# Question on center of mass (centroid)

mnb96
Hello,

I was thinking of the following question: suppose we have a body in two-dimensional space and its density is described by the function $f(x,y)$ (Note! in Cartesian coordinates!). The x-coordinate of the center of mass is given by $$C_x= \frac{\int\int xf(x,y)dxdy}{\int\int f(x,y)dxdy}$$ where the domain of integration is ℝ2. The y-coordinate of the center of mass is given by an analogous formula.

Now, suppose we are given the density of this body in polar coordinates, that is: f(r,θ). Is it possible to obtain directly the centroid $(C_r, C_\theta)$ in polar coordinates from f(r,θ)?

Of course I know that by using a polar-to-Cartesian curvilinear transformation x=x(r,θ), y=y(r,θ), we can easily obtain the formulas $C_x(r,\theta)$ and $C_y(r,\theta)$, and then we could just convert Cx and Cy into polar coordinates. However if you think about it, when we calculate $C_x(r,\theta)$ and $C_y(r,\theta)$ we are essentially calculating the Cartesian coordinates of the center of mass.

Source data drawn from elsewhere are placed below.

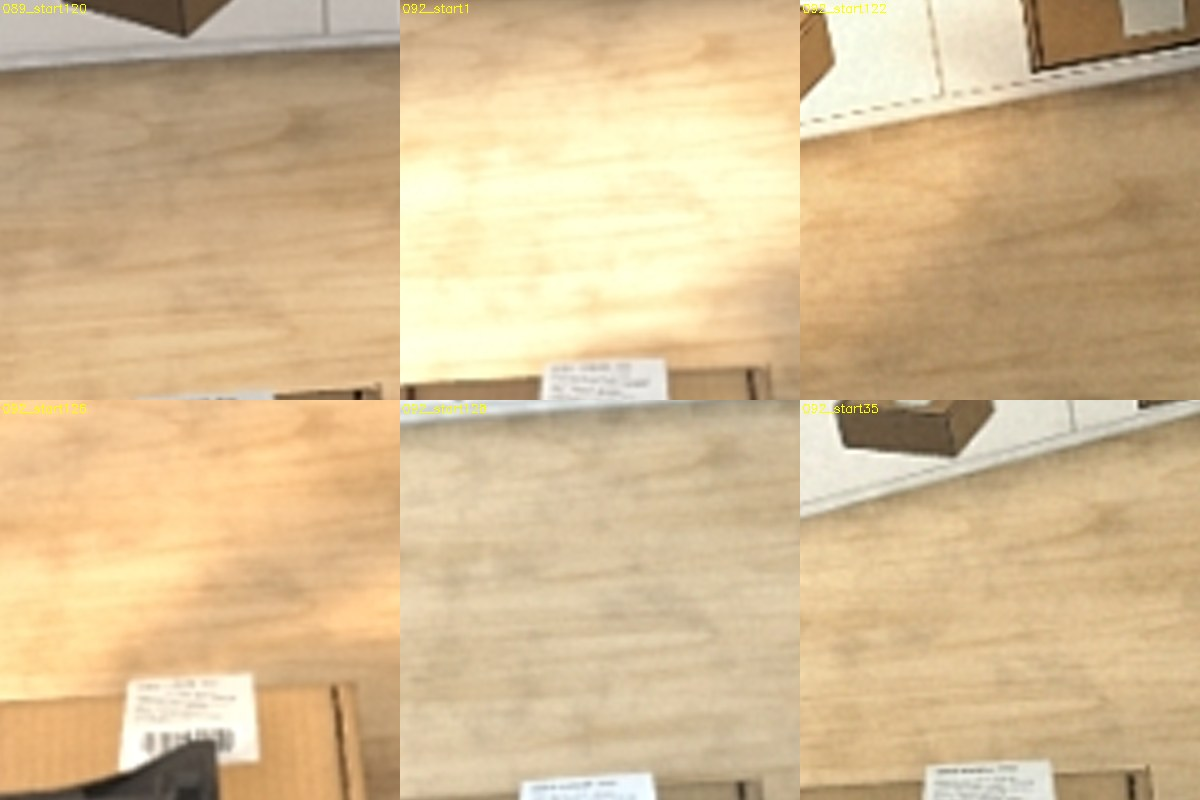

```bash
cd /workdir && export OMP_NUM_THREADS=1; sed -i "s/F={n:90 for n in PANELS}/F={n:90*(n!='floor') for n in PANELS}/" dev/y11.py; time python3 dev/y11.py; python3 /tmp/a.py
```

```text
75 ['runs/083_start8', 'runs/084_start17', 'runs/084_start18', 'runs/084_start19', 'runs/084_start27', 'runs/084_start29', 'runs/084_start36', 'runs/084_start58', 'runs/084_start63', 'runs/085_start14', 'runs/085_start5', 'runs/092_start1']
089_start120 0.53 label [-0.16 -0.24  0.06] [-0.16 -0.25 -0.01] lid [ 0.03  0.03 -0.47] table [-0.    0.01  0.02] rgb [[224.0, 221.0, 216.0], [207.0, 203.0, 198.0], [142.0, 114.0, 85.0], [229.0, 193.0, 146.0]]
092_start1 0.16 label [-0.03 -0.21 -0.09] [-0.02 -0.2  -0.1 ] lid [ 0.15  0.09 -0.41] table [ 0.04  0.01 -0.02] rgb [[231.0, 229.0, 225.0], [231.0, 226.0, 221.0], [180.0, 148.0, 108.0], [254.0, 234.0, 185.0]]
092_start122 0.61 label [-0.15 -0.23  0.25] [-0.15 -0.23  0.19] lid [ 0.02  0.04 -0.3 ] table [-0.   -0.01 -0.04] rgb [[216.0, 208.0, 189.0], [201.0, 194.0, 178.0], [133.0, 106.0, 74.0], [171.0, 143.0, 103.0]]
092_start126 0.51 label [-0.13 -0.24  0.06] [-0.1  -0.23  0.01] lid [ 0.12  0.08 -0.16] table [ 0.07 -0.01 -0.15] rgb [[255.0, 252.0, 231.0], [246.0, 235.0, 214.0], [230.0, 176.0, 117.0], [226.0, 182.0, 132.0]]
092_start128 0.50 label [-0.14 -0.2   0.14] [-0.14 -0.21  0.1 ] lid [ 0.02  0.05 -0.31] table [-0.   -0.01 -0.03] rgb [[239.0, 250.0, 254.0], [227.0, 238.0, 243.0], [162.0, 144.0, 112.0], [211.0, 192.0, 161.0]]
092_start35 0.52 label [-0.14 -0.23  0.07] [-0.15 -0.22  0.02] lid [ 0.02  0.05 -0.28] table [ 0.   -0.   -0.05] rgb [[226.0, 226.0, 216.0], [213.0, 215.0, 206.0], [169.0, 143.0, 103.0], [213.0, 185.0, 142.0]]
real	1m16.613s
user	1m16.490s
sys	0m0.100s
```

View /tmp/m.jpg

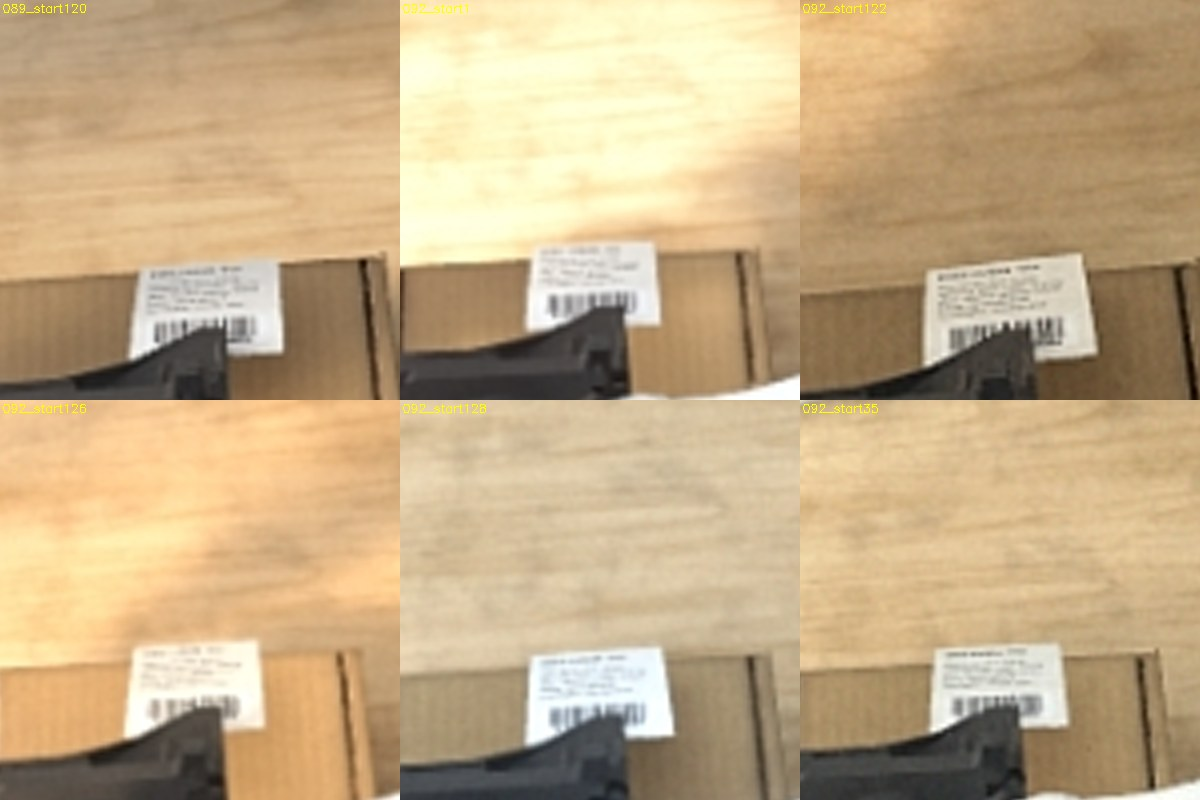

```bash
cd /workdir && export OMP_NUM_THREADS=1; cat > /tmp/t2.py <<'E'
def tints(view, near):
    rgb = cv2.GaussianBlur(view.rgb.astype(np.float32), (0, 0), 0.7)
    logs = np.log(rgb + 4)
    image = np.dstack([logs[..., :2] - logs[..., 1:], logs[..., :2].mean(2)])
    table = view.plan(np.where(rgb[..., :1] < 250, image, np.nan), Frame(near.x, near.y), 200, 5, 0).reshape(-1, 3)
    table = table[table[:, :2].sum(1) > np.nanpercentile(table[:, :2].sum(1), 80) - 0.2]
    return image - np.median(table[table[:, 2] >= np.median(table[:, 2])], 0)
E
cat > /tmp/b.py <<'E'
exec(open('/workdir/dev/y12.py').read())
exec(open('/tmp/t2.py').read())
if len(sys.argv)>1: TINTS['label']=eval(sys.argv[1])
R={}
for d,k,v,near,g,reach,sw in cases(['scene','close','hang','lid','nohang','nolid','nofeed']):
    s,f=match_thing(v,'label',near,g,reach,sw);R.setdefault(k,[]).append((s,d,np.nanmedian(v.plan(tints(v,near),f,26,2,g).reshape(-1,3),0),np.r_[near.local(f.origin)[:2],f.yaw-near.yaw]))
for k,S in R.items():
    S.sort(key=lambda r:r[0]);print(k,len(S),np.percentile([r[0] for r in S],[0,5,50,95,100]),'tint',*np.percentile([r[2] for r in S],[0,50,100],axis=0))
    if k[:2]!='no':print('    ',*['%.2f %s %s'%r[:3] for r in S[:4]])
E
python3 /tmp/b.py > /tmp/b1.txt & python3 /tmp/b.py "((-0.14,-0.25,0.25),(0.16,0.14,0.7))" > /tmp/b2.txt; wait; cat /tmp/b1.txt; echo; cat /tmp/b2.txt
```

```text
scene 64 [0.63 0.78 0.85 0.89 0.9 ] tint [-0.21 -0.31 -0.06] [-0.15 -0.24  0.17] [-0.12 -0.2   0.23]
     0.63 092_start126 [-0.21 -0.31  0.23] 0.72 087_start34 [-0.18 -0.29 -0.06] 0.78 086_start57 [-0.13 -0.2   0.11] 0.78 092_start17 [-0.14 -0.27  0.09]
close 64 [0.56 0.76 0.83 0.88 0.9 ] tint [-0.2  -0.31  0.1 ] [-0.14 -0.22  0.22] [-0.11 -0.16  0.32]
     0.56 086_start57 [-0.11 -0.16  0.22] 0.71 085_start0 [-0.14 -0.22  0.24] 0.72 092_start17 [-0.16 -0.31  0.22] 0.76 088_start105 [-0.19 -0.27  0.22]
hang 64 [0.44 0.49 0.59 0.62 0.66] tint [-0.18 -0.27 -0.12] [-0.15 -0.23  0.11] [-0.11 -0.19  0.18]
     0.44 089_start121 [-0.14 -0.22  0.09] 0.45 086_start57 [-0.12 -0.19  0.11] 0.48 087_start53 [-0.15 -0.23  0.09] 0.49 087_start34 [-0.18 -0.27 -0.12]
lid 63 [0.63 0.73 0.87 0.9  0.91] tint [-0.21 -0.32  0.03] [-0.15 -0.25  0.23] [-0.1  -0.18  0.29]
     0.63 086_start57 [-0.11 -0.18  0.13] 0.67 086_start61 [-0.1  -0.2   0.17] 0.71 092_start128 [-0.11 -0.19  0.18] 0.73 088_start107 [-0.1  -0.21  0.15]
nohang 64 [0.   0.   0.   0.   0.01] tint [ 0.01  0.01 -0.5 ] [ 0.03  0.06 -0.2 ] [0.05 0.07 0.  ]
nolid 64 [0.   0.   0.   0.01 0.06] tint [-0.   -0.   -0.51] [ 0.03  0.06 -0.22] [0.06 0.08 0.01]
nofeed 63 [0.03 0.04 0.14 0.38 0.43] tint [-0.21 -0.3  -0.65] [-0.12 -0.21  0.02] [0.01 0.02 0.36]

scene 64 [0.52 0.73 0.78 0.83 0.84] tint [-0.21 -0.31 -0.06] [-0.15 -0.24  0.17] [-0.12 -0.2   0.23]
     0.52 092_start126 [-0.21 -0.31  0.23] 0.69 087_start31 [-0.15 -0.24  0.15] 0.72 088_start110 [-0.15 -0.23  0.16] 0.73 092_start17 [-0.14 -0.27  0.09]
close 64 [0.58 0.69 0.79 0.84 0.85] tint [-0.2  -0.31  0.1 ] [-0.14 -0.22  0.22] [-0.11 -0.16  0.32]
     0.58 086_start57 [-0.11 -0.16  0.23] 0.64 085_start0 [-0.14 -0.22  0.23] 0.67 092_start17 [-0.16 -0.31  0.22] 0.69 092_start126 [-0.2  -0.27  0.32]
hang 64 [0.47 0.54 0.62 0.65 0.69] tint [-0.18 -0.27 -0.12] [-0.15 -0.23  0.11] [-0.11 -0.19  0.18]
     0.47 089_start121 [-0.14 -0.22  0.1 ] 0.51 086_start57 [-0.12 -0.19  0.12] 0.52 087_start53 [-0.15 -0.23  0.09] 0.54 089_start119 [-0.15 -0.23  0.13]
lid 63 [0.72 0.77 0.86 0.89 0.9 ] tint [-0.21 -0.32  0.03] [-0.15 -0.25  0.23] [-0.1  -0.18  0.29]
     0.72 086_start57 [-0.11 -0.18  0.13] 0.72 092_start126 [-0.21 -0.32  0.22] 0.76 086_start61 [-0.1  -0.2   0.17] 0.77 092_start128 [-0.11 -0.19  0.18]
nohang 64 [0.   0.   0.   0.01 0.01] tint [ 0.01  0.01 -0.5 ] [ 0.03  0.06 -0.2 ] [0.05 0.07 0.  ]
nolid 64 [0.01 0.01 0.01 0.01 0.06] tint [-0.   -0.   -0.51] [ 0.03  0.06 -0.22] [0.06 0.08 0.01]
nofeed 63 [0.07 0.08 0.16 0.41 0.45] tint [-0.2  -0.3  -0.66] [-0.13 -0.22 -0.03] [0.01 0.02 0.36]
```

Can we "bypass" this step? What's so special here with Cartesian coordinates? Aren't we supposed to be able to calculate the center of mass of a body without resorting to a special coordinate system?

mnb96
Hi Simon,
I read the thread that you cited in your post. I believe the user who posted that question was essentially posing the same question as mine, but actually he did not get an answer.

I did not see any post in that thread with anyone suggesting how to "bypass" the cartesian coordinates and obtain directly the centroid in polar coordinates (Cr, Cθ) by integrations of f(r,θ).

In that thread, to the question "Are there integrals that give r-bar and theta-bar?", Mark44 replied: There might be, but I don't recall ever seeing any.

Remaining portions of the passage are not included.